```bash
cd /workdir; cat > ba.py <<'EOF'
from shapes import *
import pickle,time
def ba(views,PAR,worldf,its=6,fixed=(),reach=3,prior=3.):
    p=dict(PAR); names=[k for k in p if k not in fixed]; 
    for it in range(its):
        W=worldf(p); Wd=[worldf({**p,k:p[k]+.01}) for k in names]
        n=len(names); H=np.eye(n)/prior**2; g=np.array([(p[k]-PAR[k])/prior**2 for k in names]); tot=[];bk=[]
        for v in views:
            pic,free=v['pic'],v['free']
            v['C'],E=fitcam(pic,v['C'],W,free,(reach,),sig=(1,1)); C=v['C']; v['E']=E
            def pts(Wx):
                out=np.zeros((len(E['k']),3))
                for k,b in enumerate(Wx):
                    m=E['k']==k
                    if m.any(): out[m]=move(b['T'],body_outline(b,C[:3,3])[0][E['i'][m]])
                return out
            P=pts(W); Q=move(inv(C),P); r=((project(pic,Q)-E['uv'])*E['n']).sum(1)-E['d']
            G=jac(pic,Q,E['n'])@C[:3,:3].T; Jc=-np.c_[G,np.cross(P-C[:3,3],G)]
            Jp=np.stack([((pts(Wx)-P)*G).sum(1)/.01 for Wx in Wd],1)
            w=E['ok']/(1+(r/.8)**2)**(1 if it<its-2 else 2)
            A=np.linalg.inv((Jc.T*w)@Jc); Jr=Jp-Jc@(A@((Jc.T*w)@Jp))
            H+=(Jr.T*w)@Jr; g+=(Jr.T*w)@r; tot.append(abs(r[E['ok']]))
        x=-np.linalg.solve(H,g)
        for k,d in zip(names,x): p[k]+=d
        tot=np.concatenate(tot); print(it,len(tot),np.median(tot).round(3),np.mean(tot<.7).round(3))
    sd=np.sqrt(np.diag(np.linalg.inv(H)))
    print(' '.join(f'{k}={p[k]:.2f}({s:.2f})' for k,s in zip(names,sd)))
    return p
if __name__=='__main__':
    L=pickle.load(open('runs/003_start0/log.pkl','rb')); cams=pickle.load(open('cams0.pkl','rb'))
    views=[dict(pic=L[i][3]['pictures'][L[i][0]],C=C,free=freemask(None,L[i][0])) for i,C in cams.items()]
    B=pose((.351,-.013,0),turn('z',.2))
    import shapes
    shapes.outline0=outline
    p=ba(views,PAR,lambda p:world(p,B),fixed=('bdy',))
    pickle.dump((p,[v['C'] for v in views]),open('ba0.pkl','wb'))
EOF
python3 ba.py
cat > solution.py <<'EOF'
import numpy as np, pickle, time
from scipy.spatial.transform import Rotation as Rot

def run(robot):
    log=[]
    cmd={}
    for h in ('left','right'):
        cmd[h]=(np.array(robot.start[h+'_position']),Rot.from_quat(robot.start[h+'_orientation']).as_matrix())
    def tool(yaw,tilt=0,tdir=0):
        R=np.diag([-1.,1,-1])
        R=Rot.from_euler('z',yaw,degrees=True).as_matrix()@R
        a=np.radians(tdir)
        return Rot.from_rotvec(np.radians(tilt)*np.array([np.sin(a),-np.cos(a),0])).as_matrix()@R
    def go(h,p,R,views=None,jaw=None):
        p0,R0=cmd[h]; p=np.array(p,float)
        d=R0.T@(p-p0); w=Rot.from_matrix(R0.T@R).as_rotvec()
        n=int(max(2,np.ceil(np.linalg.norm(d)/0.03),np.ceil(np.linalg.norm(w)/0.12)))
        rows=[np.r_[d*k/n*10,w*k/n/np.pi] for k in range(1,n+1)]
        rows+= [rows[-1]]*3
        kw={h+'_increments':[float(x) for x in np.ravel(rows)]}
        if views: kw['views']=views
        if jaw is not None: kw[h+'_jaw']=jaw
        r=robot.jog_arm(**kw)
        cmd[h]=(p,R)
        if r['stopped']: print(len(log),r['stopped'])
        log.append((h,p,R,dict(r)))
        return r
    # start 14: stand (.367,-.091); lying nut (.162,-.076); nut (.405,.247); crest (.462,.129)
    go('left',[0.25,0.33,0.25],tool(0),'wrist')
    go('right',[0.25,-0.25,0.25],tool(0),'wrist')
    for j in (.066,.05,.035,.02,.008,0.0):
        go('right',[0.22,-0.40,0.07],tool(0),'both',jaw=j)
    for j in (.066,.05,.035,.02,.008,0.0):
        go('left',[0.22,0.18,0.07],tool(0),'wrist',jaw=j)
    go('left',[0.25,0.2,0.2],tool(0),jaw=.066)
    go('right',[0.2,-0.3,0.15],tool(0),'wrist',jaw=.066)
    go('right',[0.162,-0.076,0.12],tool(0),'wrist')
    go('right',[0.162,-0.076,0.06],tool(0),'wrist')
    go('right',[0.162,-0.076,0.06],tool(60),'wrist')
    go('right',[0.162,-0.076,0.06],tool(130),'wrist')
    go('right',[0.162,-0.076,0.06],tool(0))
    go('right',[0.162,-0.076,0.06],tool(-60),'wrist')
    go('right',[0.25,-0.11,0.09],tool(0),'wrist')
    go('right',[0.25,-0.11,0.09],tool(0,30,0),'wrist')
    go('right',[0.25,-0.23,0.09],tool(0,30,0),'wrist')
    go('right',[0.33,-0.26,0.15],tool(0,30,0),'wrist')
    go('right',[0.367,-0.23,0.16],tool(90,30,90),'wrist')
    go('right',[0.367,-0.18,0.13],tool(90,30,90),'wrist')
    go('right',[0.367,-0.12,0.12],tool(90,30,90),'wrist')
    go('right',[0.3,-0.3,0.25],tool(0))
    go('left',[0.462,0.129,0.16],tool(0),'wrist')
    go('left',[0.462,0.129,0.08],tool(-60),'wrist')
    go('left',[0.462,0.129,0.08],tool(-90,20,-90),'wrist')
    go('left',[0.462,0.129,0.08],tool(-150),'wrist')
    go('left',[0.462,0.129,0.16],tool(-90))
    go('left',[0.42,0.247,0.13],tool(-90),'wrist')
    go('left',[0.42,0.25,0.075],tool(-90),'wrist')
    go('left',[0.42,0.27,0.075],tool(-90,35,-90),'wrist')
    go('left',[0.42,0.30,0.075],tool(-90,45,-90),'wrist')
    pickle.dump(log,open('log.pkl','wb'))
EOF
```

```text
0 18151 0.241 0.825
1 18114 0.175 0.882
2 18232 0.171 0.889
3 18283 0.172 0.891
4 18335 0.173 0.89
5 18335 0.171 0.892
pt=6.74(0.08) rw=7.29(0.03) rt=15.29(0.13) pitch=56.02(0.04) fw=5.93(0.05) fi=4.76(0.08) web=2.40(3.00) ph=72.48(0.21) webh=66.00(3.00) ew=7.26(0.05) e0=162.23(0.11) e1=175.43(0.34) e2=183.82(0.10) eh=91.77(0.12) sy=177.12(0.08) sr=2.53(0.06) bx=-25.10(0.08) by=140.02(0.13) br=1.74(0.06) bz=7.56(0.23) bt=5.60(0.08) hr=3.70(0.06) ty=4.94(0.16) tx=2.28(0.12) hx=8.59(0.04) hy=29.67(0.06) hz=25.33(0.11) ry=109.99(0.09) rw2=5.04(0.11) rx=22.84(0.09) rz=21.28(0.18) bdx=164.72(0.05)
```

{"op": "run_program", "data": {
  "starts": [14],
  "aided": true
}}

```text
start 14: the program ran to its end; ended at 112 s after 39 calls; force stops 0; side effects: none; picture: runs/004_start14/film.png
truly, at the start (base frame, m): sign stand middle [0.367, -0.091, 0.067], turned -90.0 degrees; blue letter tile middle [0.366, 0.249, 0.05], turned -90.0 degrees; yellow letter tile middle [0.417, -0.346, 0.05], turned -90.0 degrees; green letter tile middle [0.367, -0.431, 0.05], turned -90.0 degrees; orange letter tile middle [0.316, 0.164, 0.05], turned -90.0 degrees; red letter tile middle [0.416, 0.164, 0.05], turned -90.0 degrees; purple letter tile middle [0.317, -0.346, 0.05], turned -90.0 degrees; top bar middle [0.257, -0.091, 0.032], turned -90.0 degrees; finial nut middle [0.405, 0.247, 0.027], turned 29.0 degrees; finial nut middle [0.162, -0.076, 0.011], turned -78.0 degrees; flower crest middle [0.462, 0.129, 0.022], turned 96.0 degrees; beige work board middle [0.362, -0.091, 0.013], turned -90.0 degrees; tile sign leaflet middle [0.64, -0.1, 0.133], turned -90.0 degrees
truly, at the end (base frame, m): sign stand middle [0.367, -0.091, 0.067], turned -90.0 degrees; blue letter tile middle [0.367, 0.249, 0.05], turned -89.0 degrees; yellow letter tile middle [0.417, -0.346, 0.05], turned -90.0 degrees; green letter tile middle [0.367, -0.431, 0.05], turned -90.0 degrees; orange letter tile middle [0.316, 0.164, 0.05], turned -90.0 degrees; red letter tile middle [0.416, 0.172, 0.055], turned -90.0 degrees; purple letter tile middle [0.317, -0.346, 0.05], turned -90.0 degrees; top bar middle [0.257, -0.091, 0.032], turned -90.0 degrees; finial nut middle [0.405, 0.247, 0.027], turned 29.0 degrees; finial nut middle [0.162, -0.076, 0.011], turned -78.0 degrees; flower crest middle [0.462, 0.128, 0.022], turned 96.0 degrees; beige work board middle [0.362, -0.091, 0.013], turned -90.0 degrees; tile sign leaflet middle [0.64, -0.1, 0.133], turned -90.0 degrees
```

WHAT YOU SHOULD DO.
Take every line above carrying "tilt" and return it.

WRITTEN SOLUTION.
    def tool(yaw,tilt=0,tdir=0):
        return Rot.from_rotvec(np.radians(tilt)*np.array([np.sin(a),-np.cos(a),0])).as_matrix()@R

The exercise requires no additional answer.